In my case the very thought of re-connecting with cycle sport by publishing and writing Velo Aficionado had the potential to be as appealing as having your new dog dig up your old dog. For more than twenty years I'd sat on the sidelines, watching but not participating. Once the decision was made to combine a career as a pro photographer, together with previous experience as an elite cyclist into the Velo Aficionado project, there was no turning back.
To see how the old blue Bianchi dog turned out skip ahead to PART SIX of the Bianchi X4 Diaries
A couple of years ago, if you'd said to me that I'd be writing a blog about bikes and even worse still scouring the internet in the hope of finding an old Bianchi X4 team bike, I'd have said you've got rocks in your head. Now here we are, you're reading the blog, I'm having a great time writing it and I've now got a Bianchi X4 frame to restore. It's time for the new dog to fuck off, fetch a stick and stop digging up the yard!
After researching and writing tons of material about the Bianchi X4 team bike that I'd raced on in the 1987 season, the effect it had on me turned to one of curiosity leading to the thought, "I just have to find one". In Februrary 1988 I'd sold the X4 team bike and forgotten about it. Part of me wished I'd kept the X4 and for years some sentimentally inclined friends hoped that I'd be seen pedaling about on a Bianchi. That sentiment saw me momentarily on a nineties lugless Tange Bianchi, but it wasn't an X4 and only lasted about ten months before it broke, so out it went, anyway it just wasn't the same - damn that dog.
As some of you will know, tracking down an X4 is not an easy task and there are different ways you can approach finding one, depending on the outcome you wish to achieve. If you intend riding your new found X4 then you'll need to find one in your size, making the task even harder.
First there are those pristine versions tucked away in glass cabinets, a no go zone, even if you could buy one you wouldn't want to ruin it by riding it now would you. At the other end of the spectrum there are those pitiful examples that look like a band of pirates took them for a test ride then dropped them off at the Dead Sea to rust. I decided that building my own faux version, a concourse example that I could ride was the best way to go. My plan, track down a good solid frame in my size and build my own new X4 using NOS parts, all corresponding to the 1987 Campagnolo and Bianchi catalogues. Key here is to enlist the help of an expert frame restorer. In my case the perfect man for the job is Joe Cosgrove, he's an expert at restoration, plating, frame painting and construction, plus he's got a pantograph machine for all those engraved X4 components.

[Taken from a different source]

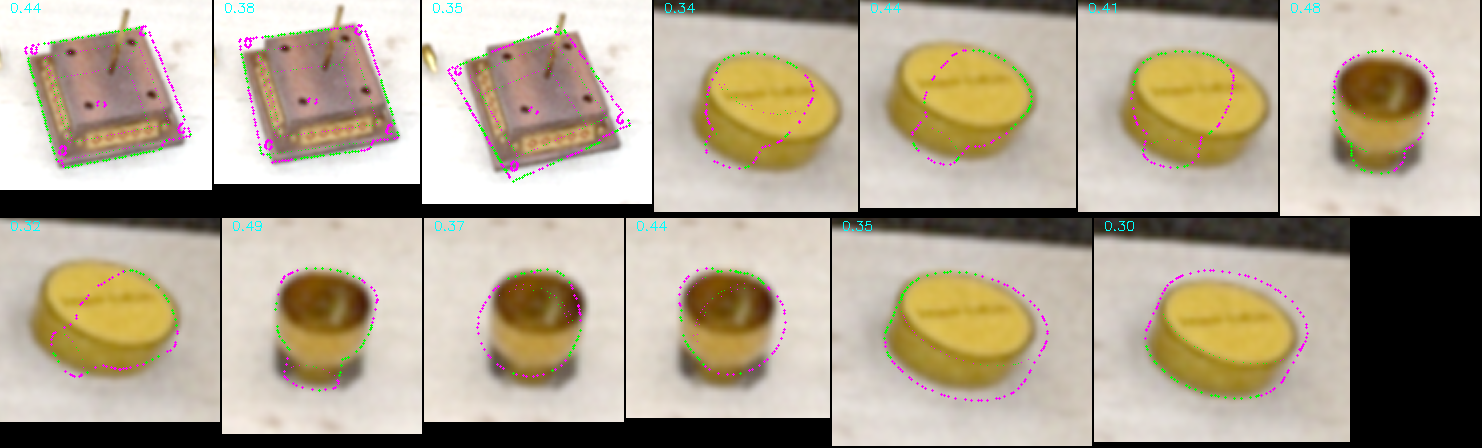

The first job was to try and track down my old Bianchi X4 team bike, obviously the trail had gone cold after a quarter of a century. I did track down bike collector Peter Taylor in Canberra, who has three Bianchi's in his collection. Peter confirmed that if he'd never seen the X4 then it would probably still be with it's original owner, adding "Bet it's sitting in a garage….dusty but still ok". I hunted around for a while and spoke to some old contacts but no luck. Plan B worked better, it took a few weeks to find an X4 on ebay.co.uk. a 58cm version, which had at one time all it's original paintwork removed, then received a shoddy re-spray job in a solid dark blue. The perfect bike to start from scratch with. This one has been laying about without use, in Europe probably the Netherlands, for a few years since the dark blue colour was applied.
Once Joe had chemically stripped the paint back, we discovered that the frame had previously been grit blasted, in the process removing most of it's original plating. Check out the photos, with a little bit of polishing the fork crown still shows some of it's original plated finish. The only slight problem was the dropouts had received a heavy treatment and the words stamped "BREV Campagnolo" are now a shadowy representation of their former clear outline. We've decided to leave the dropouts exactly as they are to show the history of the frame. We'll polish and re-plate them to exacting standards though.
We now have an X4 frame in great condition, complete with original pantographed head tube, investment cast Bianchi lugs, Silva brake bridge with Bianchi engraved in italic script, Columbus TSX tube set, special X4 investment cast BB, investment cast Bianchi fork crown and internally brazed uniquely shaped X4 rounded top eyes complete with Bianchi italic script, probably investment cast.
Top Eyes or Stay Ends The part of the seat stays that attaches the top portion of the stays to the main triangle, this can be achieved in a multitude of ways and designs. Known in generic terms as plugs. Top eyes can be turned or investment cast. For more details on top eyes see these two suppliers of frame building materials, Long Shen and Framebuilding
Unless you can access an X4 close up it's difficult to see the airfoil shaped front fork blades and seat stays in photos. The X4 really is a beautiful thing in mid 80's frame design, simple elegant lines combined with traditional lugged styling, using special investment cast lugs, for it's time it was a fresh take on traditional lugged frames. This is exemplified in the airfoil shaped seat stays, finished at the top with a unique top eye design, mated with the SILVA brake bridge.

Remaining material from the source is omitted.